Cet article est présenté  par les initiateurs et défenseurs de cette loi de 2016 comme le principal avantage de cette loi de 2016 et un garde-fou imparable pour redresser les finances publiques et lutter contre l’inflation.

En réalité, l’examen approfondi des modalités de mise en œuvre  de cet article montre qu’il n’en est rien et que cet article constitue en fait une bonne illustration du vieux proverbe Tunisien «Moussa El Haj Mouch El Haj Moussa».

La planche à billets pour financer le déficit budgétaire de l’Etat

En effet, dans l’ancien système de financement du déficit ou de l’impasse budgétaire, le ministre des Finances en tant qu’autorité de tutelle de la BCT pouvait prendre son téléphone et appeler le gouverneur pour lui donner pour instruction, au nom du gouvernement, de créditer directement le compte du trésor public détenu à la BCT (qui est l’ordonnateur et le comptable de l’Etat) de tel ou tel montant. Le gouverneur n’a pas d’autres choix que de s’exécuter, ce qui se traduit par une création monétaire sans contreparties réelles que sont un accroissement de la production ou de l’investissement ou de l’exportation ou des flux invisibles (recettes touristiques, transferts des Tunisiens résidant à l’étranger, dons ou crédits accordés par les pays frères et amis ou les institutions de financement internationales telles que le FMI, la BM, la BAD, etc.).

Dans le nouveau système de financement du budget ou de l’impasse budgétaire de l’Etat instauré par  la loi de 2016, le trésor public est obligé d’émettre des bons de trésor à plus ou moins long terme ou des emprunts obligataires à des taux qui doivent être suffisamment rémunérateurs et d’autant plus élevés que le taux directeur de la BCT est élevé, pour que les banques, qui n’obéissent qu’à la loi du profit, acceptent d’y souscrire mais qu’elles peuvent céder dès le lendemain sur le marché monétaire à la BCT qui les règle en créditant leurs comptes détenus chez elle (c’est ce qu’on appelle dans le jargon bancaire le mécanisme de refinancement des banques).

Ainsi, que ce soit dans l’ancien ou le nouveau système, la banque centrale fait bien fonctionner la planche à billets pour financer directement (avant 2016), ou indirectement en passant par les banques commerciales qui se refinancent chez la BCT (après 2016), le déficit budgétaire de l’Etat,  car dans aucun des cas, l’accroissement de la masse monétaire ne correspond à un accroissement effectif de la production de biens ou de services, ou des exportations ou des recettes touristiques ou des transferts effectués par nos résidents à l’étranger ou des dons et prêts accordés par les pays frères et amis ou les institutions multinationales ou bilatérales.

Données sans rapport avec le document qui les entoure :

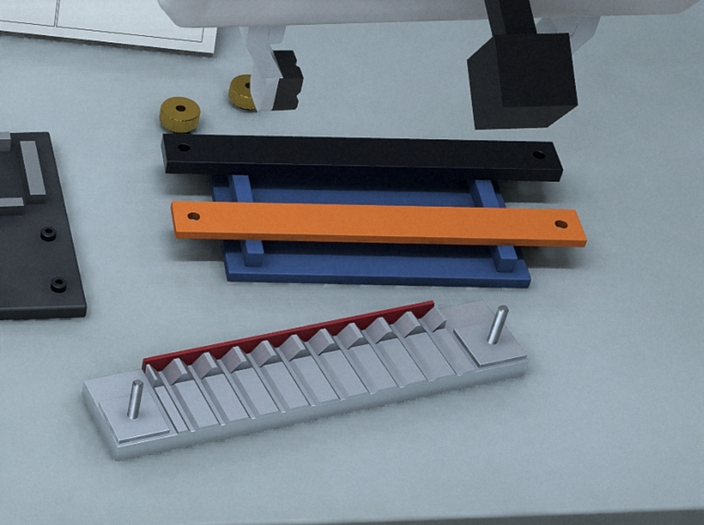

A ce sujet, écouter une directrice générale de la BCT affirmer récemment sur une radio privée que la BCT ne fait plus fonctionner la planche à billets pour financer le déficit budgétaire de l’Etat depuis et grâce à la loi de 2016 est une contre-vérité qui choque tout économiste ou expert financier et constitue un abus de la méconnaissance de l’opinion publique de ce sujet très technique pour lui mentir. 

En réalité, la seule différence entre les deux systèmes, et elle est de taille, est que dans l’ancien système les banques commerciales n’interviennent pas dans le processus de financement du déficit ou de l’impasse budgétaire de l’Etat alors que dans le second elles interviennent en prélevant au passage des marges bénéficiaires confortables qui augmentent automatiquement à chaque fois que la BCT augmente son taux directeur.

Etant donné que les montants manipulés dans ces opérations de financement du budget ou de l’impasse de l’Etat sont à six voire même sept chiffres de dinars, cela explique les profits de plus en plus importants que les banques réalisent et distribuent en grande partie (moyennant quelques retenues pour renforcer leurs fonds propres) sous forme de dividendes à leur actionnaires, proportionnellement au nombre d’actions qu’ils détiennent.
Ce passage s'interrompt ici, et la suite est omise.